In The Spotlight - Mudgee | McGrath
Rows of grape vines at a winery

In The Spotlight - Mudgee

McGrath Rural
05/05/2022 | 2 MIN READ

Only three hours by car from Sydney, and with a food and wine trail that earns plaudits in the lifestyle pages of different media outlets, it’s little wonder Mudgee’s made the transition from a ‘weekender’ to a ‘tree change’ destination over the pandemic.

Rural lots have been in hot-demand in the area, the home of the popular Mudgee Small Field Farm Days, according to McGrath Mudgee’s Adam Woods, triggering a new phase of the sector’s lifecycle in the last two years.

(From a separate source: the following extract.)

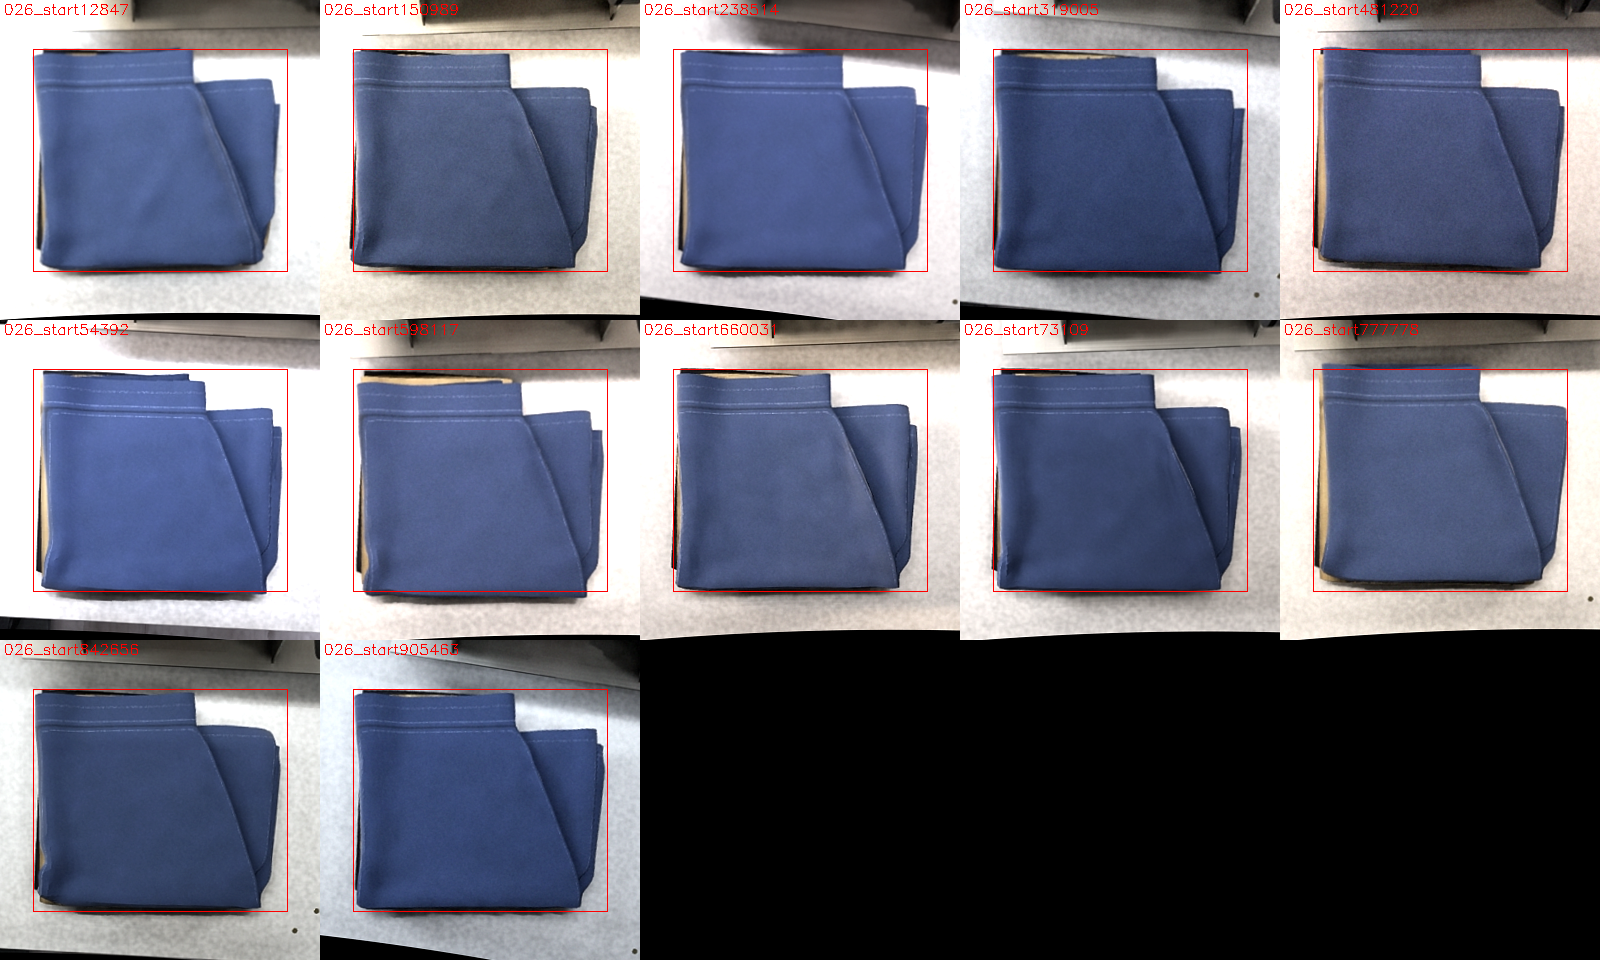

The Mudgee region’s elevated land profile, versatile soil composition and proximity to distribution channels have combined to support diversity across farming, livestock and bloodstock operations.

Throughout the region, about three hours by road from Sydney, you’ll find beef and super fine wool production alongside broadacre cropping and viticulture, co-existing with equal success.

Importantly, the employment-generating local coal industry doesn’t disrupt rural activities: the mines are located 50 kilometers away from Mudgee’s main street and its surface-to-coal ratio makes extraction easier.

“We’ve got a very diverse rural economy in the region,” said Woods. “Where some regions might be known for dairying, or wheat, we have a broad range of rural sectors and combined with tourism and hospitality, that’s been part of the appeal and growth of the area.”

The Mudgee region’s climate has supported a thriving food and wine industry. There are 50 cellar doors scattered throughout a region that’s well-known for award-winning cabernet sauvignon, while its quality range of whites includes Chardonnay, Semillon and Riesling.

Complementing the wine industry, the region has supported award-winning restaurants, cafes, cheesemakers, olive producers and other small-batch producers. “The region offers food and wine that you’d expect from any city establishment,” said Woods.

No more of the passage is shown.